Causeur. Nous allons nous parler franchement. Comme beaucoup de gens, nous trouvons votre livre passionnant et profond parce qu’il parle de la France et du pouvoir avec beaucoup de culture et d’intelligence, mais il n’en est pas moins le fruit d’une trahison…

Patrick Buisson. Oui, c’est certain ! Sans la trahison de Sarkozy à mon endroit, ce livre n’existerait pas !

C’est de l’humour ? Vous êtes dépité parce que Nicolas Sarkozy, au moment de l’affaire des enregistrements, vous a congédié sans vous écouter. Alors d’accord, on doit toujours respecter les droits de la défense et il aurait dû vous entendre. Mais de là à prétendre que vous êtes l’offensé, c’est un peu exagéré ! Vous avez enregistré à son insu l’homme que vous étiez supposé servir, et au passage tous ceux qui travaillaient avec lui, comment ne se seraient-ils pas sentis trahis ?

Ce qu’il y a d’étonnant dans cette affaire, c’est que les vieilles méthodes de basse police utilisées pour salir les gêneurs sont toujours aussi efficaces. Ce fichier m’a été volé. Par qui et pourquoi ? Personne ne se pose la question. Le scandale n’est pas là mais dans l’usage que j’aurais pu en faire. Cela s’appelle un procès d’intention. Pour le reste, je n’étais ni fonctionnaire ni élu, mais un prestataire de services. Être à l’écart du chaudron élyséen était pour moi une garantie d’indépendance… et de clairvoyance. C’était à moi de juger des meilleurs moyens d’accomplir ma mission. J’avais une obligation de résultats, pas de moyens.

Avoir l’influence sans le titre, cela a l’air très noble, mais c’est aussi une façon d’exercer le pouvoir sans en subir les contraintes.

Et sans bénéficier non plus des protections que le pouvoir procure ! Si j’avais été en poste à l’Élysée, ce qu’on a appelé l’affaire des sondages n’aurait jamais existé. En grand serviteur de l’État, Philippe Séguin avait proposé que ce type de dépenses relève d’une liste civile du président de la République non soumise au contrôle de la Cour des comptes. Je n’ai eu connaissance du refus invraisemblable que lui a opposé Sarkozy qu’à travers les pièces de l’instruction. L’eussé-je su à l’époque que j’aurais renoncé sur-le-champ à ma mission. La trahison de Sarkozy à mon endroit est là tout entière : un homme d’État couvre ses collaborateurs, il ne les expose pas pour se protéger et se dédouaner. D’autant que l’article 67 de la Constitution lui assurait l’immunité pour tous les actes accomplis dans l’exercice de sa charge.

Revenons aux enregistrements. À quoi étaient-ils destinés ?

La vérité, c’est que je n’avais pas le choix. Dès la première réunion, Nicolas Sarkozy m’a institué à la fois comme son conseiller stratégique et comme le chroniqueur de son quinquennat.

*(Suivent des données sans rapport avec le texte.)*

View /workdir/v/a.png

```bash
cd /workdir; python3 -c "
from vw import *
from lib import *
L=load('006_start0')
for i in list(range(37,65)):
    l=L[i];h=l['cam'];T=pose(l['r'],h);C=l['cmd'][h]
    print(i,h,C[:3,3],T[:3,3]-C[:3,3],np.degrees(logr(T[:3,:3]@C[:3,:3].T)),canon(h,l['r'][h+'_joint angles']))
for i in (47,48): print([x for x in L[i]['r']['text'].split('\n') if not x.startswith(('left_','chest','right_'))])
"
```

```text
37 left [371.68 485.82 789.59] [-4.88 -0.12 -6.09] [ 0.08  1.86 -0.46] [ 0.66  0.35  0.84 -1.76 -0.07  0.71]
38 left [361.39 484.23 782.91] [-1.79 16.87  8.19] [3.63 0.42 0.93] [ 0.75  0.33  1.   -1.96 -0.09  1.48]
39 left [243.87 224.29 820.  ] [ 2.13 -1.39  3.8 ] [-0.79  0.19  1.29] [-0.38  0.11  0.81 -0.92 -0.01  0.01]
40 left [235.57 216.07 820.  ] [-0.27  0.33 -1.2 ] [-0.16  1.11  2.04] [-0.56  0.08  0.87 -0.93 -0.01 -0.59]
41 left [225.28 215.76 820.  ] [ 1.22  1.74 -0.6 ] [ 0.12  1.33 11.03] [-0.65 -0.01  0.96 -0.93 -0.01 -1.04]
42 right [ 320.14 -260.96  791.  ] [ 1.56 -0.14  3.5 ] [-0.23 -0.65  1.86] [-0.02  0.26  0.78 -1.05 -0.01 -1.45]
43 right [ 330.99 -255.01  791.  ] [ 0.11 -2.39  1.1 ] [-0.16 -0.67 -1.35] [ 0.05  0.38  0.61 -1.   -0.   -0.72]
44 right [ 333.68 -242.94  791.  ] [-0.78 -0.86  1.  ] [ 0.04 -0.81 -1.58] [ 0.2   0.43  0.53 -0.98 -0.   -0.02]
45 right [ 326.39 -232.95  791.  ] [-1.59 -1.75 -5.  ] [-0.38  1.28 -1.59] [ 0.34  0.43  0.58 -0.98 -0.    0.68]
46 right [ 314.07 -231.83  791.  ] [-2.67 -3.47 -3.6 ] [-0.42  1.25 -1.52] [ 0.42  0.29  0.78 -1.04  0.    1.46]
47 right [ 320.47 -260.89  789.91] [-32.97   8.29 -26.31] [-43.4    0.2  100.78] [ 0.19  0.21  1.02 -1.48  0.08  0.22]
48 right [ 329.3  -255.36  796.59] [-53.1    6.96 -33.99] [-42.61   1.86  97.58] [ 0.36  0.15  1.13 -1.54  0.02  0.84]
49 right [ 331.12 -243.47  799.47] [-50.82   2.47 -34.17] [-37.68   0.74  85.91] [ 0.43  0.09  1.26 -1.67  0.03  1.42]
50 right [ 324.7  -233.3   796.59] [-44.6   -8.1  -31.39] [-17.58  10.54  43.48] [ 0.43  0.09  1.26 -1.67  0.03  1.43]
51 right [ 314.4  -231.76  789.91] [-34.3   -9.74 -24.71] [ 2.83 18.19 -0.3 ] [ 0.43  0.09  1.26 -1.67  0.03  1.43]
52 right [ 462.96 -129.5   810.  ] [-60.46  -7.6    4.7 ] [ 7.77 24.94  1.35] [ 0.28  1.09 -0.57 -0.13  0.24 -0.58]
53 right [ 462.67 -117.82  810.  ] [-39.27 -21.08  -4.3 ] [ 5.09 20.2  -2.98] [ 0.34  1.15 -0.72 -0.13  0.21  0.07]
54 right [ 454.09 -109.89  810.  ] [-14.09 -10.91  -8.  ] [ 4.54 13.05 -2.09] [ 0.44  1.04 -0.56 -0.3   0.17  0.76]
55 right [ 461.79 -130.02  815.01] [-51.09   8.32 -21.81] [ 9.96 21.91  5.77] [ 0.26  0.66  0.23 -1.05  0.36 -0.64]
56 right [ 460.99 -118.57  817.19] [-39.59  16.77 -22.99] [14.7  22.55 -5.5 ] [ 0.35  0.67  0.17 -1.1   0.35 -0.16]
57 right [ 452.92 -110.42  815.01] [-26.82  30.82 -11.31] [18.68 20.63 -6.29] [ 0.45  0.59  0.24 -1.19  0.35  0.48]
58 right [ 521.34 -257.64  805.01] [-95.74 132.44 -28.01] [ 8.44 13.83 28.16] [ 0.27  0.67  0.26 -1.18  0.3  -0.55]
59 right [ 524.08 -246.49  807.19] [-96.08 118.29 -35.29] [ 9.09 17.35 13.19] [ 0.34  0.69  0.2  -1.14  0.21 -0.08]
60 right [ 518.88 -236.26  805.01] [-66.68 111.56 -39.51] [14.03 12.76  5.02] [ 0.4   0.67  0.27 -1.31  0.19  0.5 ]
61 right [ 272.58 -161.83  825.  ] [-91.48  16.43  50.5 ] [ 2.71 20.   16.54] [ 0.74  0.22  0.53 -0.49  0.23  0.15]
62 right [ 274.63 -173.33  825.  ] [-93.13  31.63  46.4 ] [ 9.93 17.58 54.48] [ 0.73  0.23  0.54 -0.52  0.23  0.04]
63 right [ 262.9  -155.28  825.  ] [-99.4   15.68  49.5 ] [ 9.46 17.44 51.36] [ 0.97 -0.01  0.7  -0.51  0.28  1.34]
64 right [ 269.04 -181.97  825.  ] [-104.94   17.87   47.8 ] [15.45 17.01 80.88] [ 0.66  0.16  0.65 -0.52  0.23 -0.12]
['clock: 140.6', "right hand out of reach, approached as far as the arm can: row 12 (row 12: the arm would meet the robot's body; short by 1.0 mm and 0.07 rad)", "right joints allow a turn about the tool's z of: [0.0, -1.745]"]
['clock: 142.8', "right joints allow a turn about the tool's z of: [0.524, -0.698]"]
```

Il voulait prendre la pose pour l’Histoire. Il fallait donc que je resitue à chaque réunion, dans ce cadre-là.

C’est ce que vous avez voulu entendre ! Il n’y a pas eu un ordre de mission…

Sans doute, mais je le comprends dans la seconde même ! Et il ne cesse de m’encourager dans cet emploi. Il me place en face de lui dans le Salon vert, me donne la parole en premier, dans ses réunions, je parle les deux tiers du temps quand tous les autres prennent des notes ou posent leurs téléphones sur la table. Catherine Pégard remplit des carnets de moleskine entiers, à tel point que Sarkozy s’en alarmera au moment où il voudra la virer !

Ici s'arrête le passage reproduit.